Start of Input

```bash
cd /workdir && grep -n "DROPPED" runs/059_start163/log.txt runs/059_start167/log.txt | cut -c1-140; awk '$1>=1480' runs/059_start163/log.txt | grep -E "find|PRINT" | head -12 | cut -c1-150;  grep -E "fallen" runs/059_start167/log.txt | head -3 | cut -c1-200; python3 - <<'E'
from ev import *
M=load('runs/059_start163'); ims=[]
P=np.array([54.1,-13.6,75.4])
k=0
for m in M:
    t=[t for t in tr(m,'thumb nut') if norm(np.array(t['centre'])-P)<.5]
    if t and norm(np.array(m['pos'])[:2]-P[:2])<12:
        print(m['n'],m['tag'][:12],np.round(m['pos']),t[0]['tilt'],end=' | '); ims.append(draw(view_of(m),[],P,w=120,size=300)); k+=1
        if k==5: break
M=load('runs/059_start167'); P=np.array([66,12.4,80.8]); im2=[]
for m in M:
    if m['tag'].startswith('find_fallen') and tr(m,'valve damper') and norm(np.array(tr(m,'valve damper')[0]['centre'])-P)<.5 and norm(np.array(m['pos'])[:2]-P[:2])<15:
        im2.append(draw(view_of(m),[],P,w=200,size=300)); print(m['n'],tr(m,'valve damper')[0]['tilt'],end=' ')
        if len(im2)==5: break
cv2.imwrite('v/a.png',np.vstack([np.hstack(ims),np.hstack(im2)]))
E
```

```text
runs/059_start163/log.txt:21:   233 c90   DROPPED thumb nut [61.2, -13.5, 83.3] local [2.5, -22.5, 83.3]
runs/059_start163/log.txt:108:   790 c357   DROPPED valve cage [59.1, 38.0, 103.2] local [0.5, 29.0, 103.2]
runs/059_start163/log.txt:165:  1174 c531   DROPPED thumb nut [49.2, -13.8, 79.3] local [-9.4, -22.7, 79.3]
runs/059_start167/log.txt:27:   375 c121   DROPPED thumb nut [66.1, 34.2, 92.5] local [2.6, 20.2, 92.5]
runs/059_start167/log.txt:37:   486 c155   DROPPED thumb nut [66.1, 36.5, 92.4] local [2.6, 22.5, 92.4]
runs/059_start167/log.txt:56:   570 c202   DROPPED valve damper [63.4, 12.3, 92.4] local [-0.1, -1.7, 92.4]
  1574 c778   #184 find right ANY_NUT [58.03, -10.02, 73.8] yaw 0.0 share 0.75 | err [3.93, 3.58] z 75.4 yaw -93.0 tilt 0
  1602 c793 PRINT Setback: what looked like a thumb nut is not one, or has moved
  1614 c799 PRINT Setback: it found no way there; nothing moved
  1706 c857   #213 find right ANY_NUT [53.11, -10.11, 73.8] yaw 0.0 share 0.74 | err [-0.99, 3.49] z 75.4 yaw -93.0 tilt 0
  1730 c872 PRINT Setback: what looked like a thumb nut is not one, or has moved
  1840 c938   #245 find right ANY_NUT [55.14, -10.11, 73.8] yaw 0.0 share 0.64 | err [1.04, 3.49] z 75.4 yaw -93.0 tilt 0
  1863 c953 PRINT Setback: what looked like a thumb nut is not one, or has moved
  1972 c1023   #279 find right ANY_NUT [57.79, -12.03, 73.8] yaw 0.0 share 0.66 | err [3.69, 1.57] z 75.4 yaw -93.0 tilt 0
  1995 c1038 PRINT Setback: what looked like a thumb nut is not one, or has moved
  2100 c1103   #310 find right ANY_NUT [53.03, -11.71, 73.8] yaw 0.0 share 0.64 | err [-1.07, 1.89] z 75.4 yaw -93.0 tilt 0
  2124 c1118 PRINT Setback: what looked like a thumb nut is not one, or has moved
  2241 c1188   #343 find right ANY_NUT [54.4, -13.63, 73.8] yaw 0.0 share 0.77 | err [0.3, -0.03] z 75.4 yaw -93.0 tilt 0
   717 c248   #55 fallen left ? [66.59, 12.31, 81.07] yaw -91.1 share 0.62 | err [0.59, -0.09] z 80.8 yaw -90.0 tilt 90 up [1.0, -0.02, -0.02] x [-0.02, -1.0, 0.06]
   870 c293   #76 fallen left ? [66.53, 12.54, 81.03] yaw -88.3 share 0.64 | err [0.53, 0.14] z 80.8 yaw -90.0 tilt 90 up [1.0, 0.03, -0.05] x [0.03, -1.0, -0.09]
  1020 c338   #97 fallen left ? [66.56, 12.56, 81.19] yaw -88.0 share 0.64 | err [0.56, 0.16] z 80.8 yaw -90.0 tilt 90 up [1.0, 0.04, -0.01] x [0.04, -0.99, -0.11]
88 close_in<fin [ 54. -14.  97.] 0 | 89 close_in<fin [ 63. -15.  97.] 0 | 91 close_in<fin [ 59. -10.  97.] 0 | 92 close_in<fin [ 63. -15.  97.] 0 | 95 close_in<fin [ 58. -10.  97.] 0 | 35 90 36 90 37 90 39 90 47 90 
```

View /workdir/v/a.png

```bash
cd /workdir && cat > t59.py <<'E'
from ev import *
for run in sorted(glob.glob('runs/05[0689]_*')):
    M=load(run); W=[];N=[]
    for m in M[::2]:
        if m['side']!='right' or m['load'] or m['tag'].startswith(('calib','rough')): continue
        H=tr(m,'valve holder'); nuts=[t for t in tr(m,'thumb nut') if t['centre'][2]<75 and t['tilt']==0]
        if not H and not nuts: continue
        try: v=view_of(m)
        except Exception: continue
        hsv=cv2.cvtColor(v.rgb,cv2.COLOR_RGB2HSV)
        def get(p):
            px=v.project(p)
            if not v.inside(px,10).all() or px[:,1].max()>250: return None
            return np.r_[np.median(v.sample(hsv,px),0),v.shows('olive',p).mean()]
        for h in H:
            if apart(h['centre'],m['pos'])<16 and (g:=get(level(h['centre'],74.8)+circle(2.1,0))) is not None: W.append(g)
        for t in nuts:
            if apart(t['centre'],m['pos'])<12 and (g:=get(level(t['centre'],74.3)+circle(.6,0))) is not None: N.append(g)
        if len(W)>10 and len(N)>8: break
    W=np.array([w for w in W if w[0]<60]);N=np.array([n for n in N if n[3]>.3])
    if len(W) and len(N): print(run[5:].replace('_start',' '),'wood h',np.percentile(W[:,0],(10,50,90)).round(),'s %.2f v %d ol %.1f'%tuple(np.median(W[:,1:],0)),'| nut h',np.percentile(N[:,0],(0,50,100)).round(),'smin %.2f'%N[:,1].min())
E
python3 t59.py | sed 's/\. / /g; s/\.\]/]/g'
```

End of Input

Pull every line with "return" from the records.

            if not v.inside(px,10).all() or px[:,1].max()>250: return None
            return np.r_[np.median(v.sample(hsv,px),0),v.shows('olive',p).mean()]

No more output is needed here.